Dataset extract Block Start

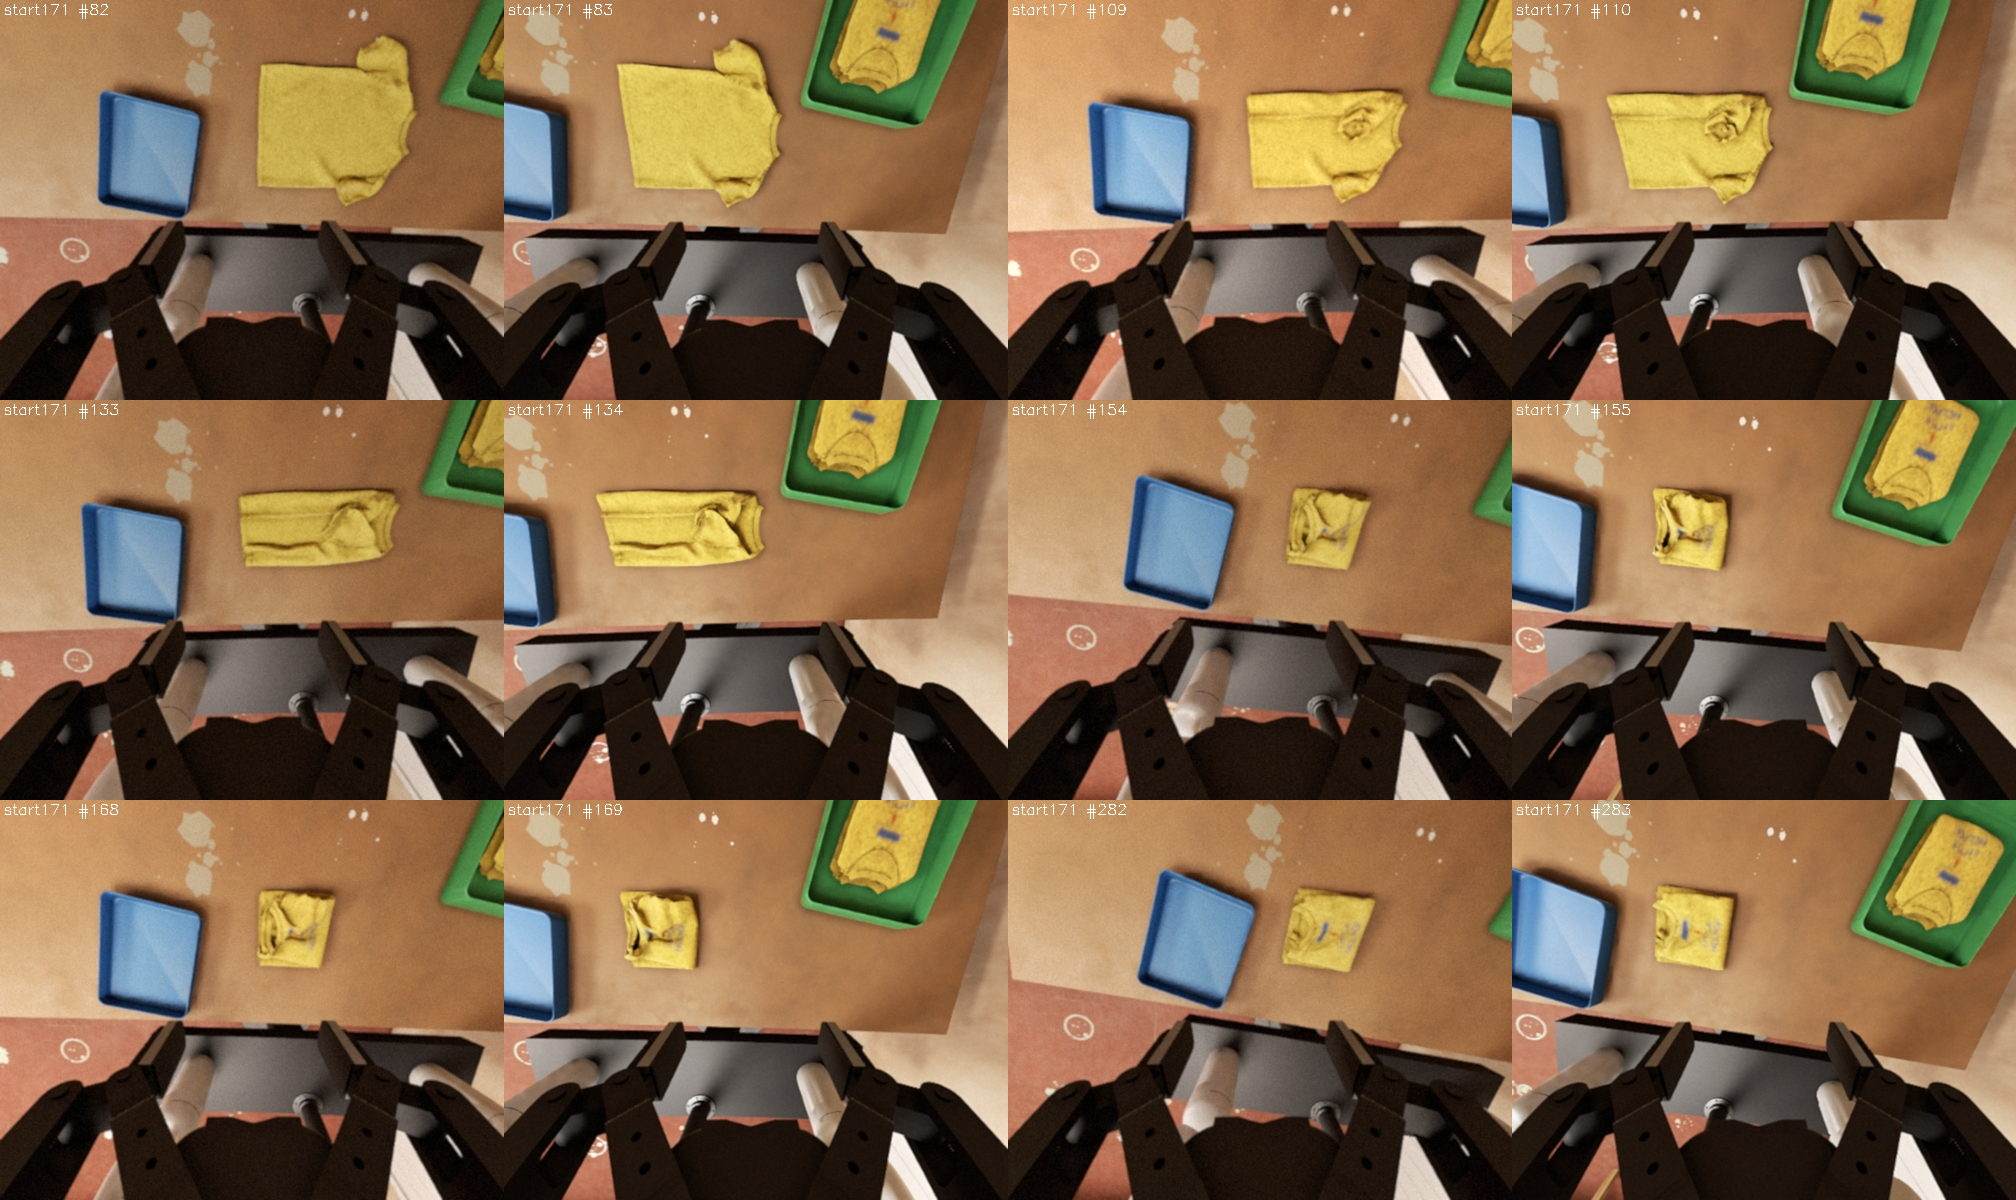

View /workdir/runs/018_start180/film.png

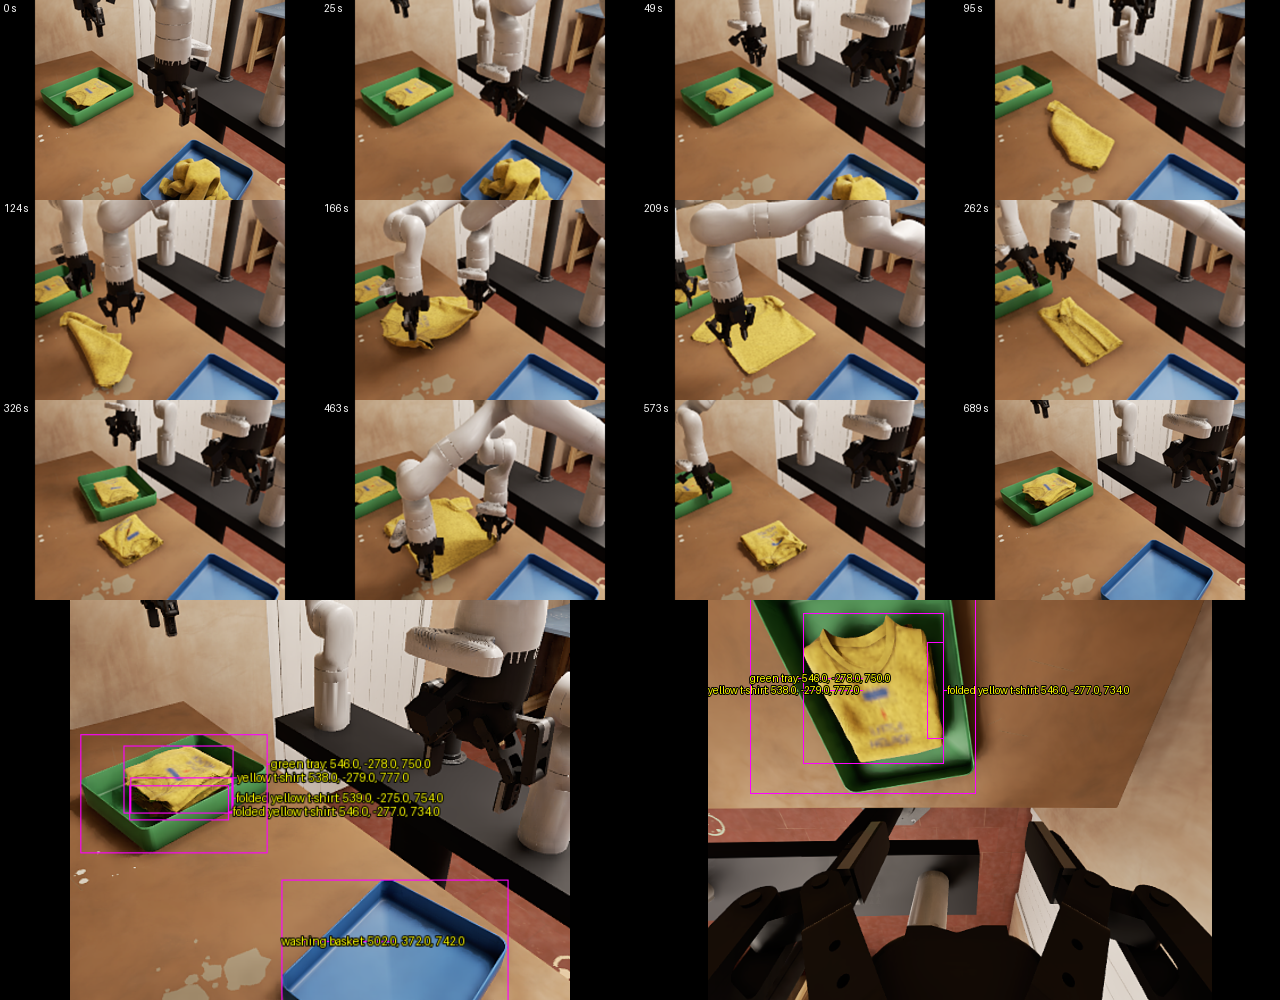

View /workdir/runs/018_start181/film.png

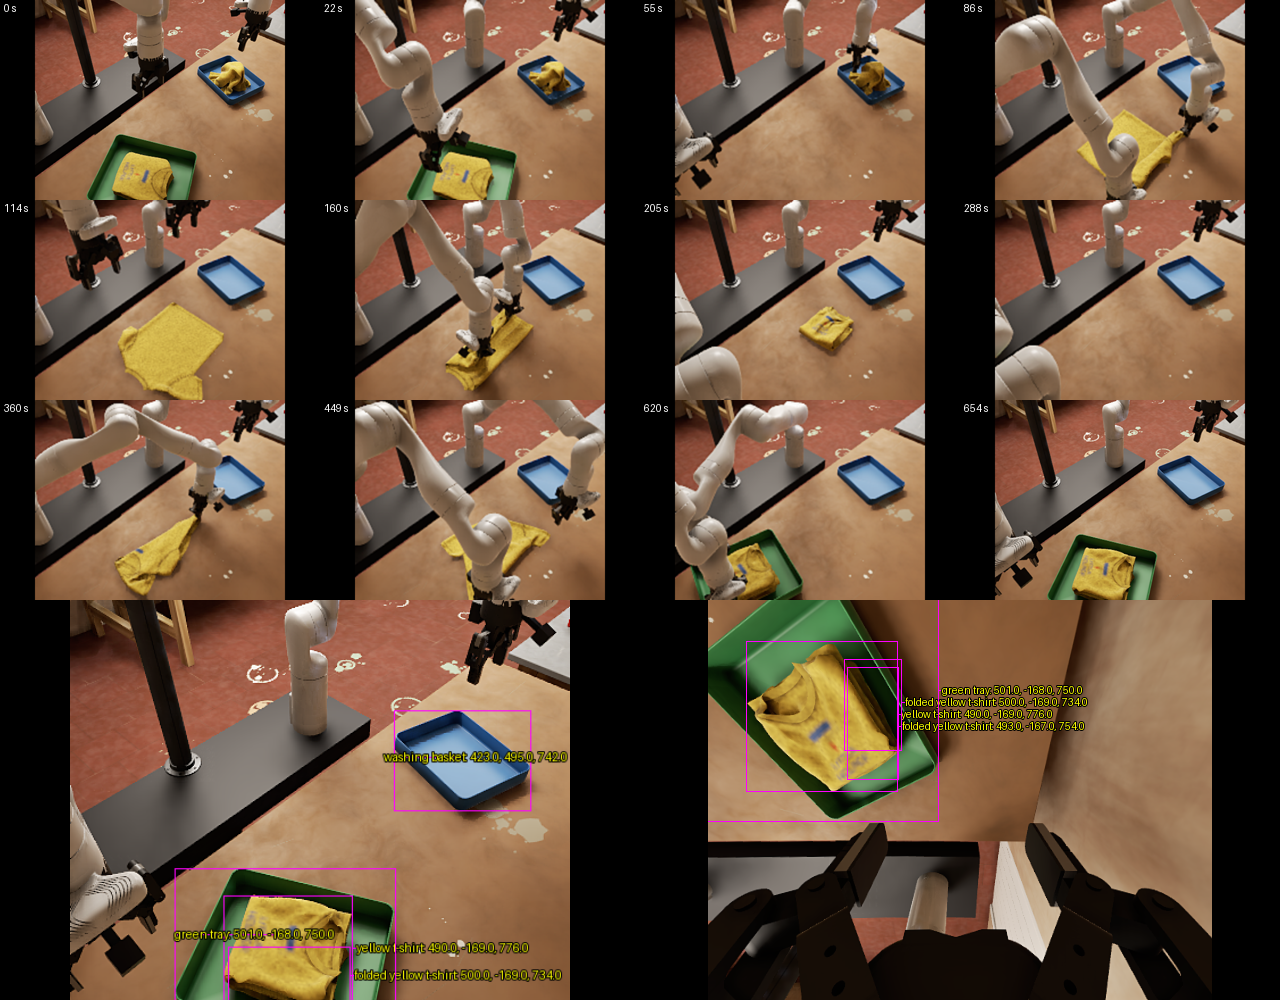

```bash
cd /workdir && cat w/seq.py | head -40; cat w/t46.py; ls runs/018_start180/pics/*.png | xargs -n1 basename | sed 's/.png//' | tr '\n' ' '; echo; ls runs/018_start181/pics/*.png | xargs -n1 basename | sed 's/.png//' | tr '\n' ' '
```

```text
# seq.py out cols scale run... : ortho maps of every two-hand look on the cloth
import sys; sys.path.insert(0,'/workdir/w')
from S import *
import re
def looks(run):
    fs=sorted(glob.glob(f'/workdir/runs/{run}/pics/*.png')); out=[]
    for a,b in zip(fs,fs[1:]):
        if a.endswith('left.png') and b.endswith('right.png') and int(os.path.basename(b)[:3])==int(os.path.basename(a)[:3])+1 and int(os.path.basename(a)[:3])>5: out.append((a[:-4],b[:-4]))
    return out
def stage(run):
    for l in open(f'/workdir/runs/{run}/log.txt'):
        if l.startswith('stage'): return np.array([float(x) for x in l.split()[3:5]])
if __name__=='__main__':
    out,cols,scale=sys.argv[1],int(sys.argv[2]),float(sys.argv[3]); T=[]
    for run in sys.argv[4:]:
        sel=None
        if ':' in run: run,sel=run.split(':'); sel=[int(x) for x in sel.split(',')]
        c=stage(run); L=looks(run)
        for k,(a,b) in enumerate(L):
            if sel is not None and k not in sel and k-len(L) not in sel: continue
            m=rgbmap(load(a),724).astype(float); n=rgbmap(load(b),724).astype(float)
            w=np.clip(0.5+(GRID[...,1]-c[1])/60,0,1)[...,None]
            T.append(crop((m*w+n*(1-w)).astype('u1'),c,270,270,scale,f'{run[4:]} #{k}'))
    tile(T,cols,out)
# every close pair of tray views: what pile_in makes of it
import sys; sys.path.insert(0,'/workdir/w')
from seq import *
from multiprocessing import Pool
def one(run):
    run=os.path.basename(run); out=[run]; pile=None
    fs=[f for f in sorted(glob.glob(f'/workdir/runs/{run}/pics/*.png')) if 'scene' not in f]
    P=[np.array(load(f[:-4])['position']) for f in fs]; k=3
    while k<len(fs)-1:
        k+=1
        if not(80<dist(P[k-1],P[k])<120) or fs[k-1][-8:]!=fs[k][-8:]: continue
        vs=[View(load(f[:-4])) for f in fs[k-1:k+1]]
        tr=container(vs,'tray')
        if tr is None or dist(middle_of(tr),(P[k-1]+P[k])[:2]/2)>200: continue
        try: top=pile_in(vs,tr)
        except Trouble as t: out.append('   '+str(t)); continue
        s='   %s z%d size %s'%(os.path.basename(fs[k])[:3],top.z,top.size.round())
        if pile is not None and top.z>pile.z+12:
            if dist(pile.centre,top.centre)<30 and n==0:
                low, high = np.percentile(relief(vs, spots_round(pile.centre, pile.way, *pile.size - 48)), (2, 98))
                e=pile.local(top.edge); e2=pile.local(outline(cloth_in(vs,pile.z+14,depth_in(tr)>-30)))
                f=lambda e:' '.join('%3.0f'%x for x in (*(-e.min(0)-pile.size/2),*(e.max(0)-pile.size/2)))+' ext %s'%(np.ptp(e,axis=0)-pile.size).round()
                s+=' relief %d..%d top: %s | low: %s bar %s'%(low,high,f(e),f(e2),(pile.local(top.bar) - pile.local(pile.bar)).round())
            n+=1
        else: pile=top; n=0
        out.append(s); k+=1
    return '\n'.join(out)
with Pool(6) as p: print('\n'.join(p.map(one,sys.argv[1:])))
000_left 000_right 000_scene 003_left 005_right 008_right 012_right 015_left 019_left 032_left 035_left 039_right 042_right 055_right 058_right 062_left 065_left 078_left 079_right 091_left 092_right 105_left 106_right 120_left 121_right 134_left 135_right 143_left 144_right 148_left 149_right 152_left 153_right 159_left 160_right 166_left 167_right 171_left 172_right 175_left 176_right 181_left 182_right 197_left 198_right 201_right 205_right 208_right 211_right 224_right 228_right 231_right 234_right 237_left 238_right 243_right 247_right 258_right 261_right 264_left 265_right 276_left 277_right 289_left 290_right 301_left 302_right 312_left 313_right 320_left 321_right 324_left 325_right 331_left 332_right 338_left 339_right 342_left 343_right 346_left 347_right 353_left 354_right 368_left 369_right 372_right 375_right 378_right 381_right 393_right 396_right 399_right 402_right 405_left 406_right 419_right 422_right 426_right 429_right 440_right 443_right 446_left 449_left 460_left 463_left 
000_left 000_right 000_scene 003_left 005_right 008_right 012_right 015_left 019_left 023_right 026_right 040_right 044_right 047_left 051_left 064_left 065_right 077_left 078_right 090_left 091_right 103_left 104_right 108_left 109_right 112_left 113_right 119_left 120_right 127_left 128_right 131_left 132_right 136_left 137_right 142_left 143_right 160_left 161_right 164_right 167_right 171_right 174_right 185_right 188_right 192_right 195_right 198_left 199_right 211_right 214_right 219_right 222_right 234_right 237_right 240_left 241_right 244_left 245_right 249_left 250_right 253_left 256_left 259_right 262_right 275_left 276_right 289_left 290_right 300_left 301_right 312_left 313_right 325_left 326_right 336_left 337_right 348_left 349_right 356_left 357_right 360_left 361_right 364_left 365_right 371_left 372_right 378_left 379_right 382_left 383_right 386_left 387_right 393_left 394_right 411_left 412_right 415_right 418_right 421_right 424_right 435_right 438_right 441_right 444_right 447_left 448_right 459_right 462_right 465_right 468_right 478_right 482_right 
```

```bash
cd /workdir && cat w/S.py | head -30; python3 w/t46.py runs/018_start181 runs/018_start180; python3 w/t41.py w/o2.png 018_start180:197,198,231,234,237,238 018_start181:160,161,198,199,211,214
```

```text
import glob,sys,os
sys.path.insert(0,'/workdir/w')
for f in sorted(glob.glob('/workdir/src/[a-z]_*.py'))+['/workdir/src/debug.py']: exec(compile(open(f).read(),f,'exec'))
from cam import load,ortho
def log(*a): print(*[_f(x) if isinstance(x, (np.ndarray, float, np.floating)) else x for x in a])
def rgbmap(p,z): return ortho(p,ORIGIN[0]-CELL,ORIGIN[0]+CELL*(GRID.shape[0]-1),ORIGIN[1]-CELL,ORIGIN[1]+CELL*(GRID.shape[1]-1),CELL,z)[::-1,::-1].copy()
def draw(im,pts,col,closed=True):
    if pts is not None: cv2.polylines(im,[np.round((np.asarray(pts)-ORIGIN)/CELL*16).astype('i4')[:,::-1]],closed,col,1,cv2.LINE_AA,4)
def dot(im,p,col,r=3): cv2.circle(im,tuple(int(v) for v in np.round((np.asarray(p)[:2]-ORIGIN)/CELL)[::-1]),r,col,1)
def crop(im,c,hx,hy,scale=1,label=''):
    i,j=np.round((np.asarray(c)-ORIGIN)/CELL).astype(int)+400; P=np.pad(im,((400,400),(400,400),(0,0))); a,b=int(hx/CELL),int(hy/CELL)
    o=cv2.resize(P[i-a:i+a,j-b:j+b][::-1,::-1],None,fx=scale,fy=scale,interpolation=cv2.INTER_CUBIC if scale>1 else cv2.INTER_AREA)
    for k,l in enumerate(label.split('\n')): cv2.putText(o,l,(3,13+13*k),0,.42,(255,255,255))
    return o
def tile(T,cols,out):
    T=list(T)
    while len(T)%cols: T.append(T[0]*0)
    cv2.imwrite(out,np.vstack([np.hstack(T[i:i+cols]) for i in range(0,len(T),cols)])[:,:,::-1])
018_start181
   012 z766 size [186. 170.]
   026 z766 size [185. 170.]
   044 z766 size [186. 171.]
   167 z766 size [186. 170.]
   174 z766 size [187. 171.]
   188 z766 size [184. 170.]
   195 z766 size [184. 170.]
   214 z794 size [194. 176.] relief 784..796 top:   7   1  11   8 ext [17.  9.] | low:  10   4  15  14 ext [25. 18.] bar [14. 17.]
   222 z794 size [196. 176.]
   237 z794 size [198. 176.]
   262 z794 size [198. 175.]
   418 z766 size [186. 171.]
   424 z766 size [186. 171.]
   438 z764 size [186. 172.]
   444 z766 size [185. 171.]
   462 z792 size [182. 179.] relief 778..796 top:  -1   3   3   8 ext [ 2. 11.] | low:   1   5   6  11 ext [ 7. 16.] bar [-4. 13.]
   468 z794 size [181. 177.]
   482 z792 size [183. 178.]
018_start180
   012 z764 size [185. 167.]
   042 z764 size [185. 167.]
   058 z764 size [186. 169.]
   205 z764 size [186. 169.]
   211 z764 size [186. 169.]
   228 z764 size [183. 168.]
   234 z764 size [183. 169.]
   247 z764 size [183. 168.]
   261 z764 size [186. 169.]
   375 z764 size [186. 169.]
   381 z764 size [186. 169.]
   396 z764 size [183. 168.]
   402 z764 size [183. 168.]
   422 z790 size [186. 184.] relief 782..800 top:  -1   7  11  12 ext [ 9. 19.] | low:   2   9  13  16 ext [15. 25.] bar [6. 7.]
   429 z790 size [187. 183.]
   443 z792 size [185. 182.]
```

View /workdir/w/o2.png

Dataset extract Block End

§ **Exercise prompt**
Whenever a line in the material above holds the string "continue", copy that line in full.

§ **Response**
            if sel is not None and k not in sel and k-len(L) not in sel: continue
        if not(80<dist(P[k-1],P[k])<120) or fs[k-1][-8:]!=fs[k][-8:]: continue
        if tr is None or dist(middle_of(tr),(P[k-1]+P[k])[:2]/2)>200: continue
        except Trouble as t: out.append('   '+str(t)); continue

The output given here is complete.